Dia menerangkan, status nitrous oxide dalam regulasi Indonesia masih masuk kategori sediaan farmasi dan belum tercantum dalam lampiran Undang-Undang Narkotika. Karena itu, perlakuan hukumnya berbeda dengan narkoba yang sudah diatur secara khusus.
"Karena dia masih sediaan farmasi, belum ditingkatkan ke Narkotika, maka dia tetap orang yang menggunakan tidak bisa dikenakan," kata Zulkarnain.
Dalam perkembangan penyidikan, polisi kini mengarahkan fokus kepada jalur distribusi barang tersebut. Sejumlah pihak yang diduga terkait dalam rantai pasokan tengah diperiksa, termasuk perusahaan pemasok berinisial PT 3S.
Penyidik mendalami kemungkinan adanya penyalahgunaan distribusi produk yang seharusnya digunakan sesuai peruntukannya sebagai bahan tambahan pangan.

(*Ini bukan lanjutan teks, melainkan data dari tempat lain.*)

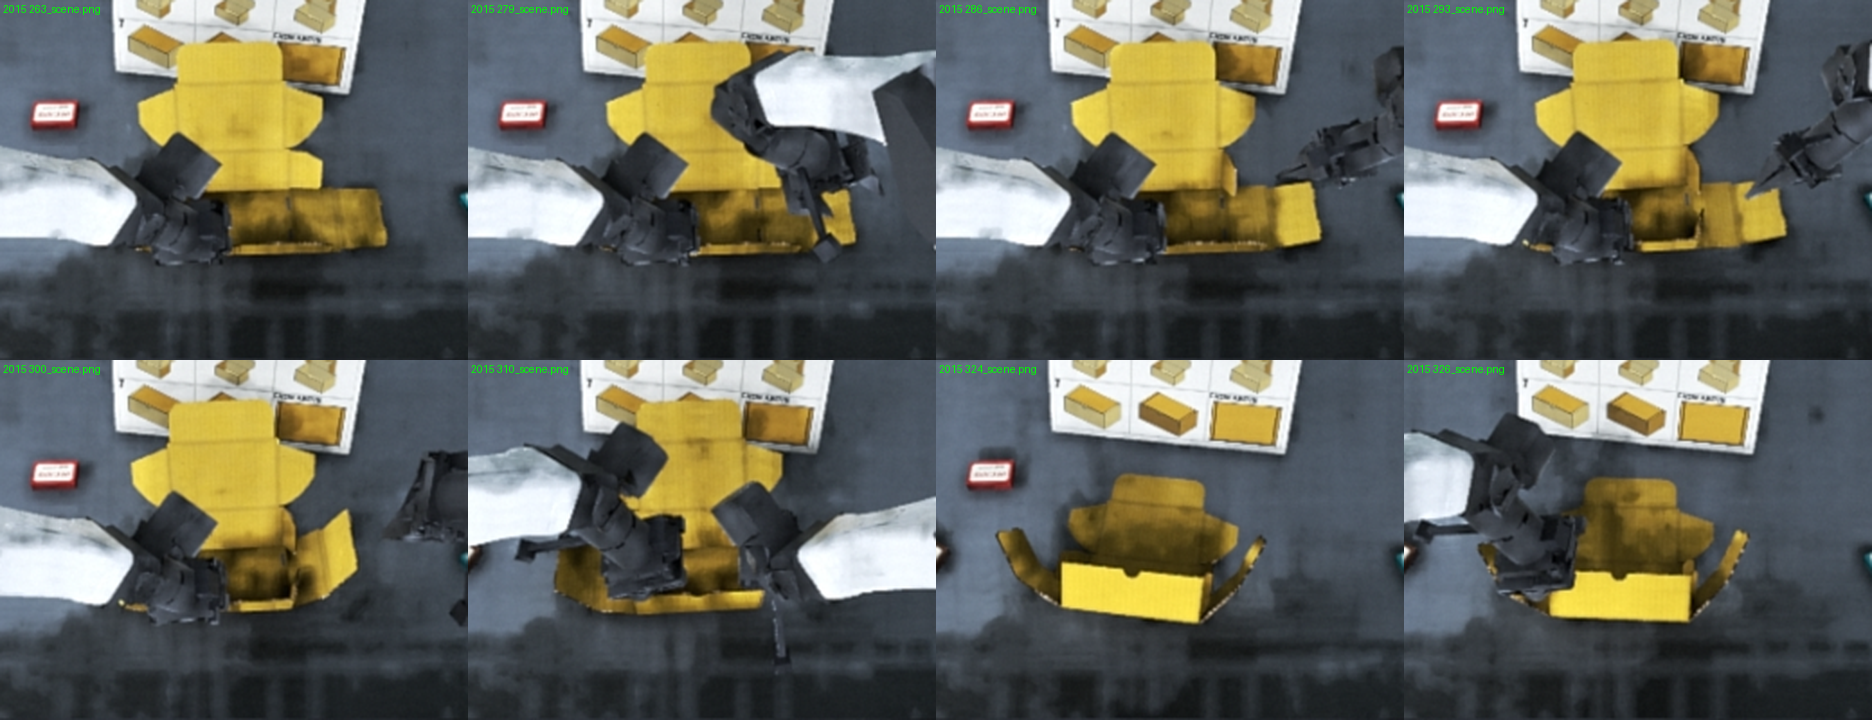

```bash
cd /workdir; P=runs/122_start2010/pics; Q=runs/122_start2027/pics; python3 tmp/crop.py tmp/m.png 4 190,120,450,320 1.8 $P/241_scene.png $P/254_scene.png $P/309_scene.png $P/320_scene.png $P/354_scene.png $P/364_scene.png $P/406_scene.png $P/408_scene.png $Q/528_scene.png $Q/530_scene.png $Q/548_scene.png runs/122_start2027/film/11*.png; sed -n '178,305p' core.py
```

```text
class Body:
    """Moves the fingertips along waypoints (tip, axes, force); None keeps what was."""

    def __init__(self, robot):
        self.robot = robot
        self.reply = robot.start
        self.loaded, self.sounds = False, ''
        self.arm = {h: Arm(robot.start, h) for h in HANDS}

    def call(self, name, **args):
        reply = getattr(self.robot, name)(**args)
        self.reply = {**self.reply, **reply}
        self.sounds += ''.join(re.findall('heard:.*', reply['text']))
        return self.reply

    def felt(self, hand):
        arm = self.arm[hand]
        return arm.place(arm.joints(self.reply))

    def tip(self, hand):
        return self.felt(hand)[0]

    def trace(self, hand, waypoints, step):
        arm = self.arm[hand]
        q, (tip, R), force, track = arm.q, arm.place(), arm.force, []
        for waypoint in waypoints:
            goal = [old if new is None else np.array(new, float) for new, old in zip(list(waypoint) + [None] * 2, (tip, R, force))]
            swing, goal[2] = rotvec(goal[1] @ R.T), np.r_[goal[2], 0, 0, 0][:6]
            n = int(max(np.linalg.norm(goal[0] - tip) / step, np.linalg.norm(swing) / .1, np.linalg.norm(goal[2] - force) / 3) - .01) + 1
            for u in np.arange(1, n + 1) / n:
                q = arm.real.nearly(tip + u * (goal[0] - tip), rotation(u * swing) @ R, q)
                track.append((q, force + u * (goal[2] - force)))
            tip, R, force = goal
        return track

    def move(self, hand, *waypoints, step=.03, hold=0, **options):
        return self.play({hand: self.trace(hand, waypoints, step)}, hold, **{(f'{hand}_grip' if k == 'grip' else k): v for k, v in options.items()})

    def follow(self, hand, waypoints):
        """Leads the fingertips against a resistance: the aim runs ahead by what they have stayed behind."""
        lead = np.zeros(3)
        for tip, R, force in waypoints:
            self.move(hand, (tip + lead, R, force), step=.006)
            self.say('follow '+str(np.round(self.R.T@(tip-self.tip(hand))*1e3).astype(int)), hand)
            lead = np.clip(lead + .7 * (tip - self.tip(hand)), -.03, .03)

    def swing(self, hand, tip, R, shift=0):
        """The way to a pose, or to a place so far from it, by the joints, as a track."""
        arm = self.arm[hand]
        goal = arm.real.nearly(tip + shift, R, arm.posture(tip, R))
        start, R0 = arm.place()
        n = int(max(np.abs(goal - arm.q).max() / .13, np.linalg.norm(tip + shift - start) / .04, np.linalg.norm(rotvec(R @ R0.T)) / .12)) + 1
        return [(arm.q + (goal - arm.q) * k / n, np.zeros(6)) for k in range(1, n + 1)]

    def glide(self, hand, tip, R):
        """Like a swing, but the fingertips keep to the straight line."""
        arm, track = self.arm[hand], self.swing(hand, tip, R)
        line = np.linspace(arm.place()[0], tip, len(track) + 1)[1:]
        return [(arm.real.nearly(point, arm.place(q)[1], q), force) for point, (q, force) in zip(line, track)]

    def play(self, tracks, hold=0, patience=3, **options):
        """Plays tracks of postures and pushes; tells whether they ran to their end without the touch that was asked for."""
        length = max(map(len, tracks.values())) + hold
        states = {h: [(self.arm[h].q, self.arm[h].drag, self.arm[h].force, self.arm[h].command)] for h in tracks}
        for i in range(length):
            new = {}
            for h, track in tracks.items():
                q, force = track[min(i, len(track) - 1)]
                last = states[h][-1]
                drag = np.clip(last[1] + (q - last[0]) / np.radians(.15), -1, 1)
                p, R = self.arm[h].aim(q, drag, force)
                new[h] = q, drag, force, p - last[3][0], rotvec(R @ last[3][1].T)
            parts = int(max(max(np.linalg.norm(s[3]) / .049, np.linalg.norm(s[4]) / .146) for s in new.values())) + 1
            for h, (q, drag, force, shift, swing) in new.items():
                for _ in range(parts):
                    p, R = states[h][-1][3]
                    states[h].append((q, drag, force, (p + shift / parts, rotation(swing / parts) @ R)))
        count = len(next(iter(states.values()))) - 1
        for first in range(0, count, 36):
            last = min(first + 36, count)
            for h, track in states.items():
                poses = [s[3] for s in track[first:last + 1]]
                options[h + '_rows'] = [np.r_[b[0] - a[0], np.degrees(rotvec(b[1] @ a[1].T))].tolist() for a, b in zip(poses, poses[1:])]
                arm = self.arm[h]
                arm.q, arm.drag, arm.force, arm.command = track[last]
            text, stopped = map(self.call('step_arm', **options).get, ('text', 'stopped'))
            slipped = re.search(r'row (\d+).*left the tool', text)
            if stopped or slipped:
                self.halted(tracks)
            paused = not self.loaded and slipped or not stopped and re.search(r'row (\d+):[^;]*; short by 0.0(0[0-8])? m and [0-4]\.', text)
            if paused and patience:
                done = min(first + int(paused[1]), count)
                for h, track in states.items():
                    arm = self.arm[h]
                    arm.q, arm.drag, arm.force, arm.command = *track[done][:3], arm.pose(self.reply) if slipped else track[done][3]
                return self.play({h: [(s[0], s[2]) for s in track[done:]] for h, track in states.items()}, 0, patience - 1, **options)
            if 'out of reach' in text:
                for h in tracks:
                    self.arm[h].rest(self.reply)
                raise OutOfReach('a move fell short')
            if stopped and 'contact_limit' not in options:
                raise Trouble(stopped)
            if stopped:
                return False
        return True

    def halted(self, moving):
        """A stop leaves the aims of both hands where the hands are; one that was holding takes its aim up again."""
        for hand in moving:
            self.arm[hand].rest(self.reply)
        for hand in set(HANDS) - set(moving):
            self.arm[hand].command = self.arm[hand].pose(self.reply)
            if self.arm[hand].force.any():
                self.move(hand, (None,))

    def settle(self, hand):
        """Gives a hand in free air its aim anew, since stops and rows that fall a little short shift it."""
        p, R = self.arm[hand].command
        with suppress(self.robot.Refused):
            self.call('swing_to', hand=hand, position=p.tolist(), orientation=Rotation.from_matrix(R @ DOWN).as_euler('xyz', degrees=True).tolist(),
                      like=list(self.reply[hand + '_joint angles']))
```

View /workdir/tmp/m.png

Sementara itu, nama YouTuber RA yang sempat ikut terseret dalam pemberitaan dipastikan belum memiliki keterkaitan hukum dengan kasus tersebut. Polisi menegaskan bahwa hingga saat ini RA hanya diketahui sebagai atasan dari CD dan tidak masuk dalam lingkup pihak yang sedang diperiksa.
"Belum ada kaitan ya, cuma dia bekerja sebagai asisten (RA)," tegas Zulkarnain.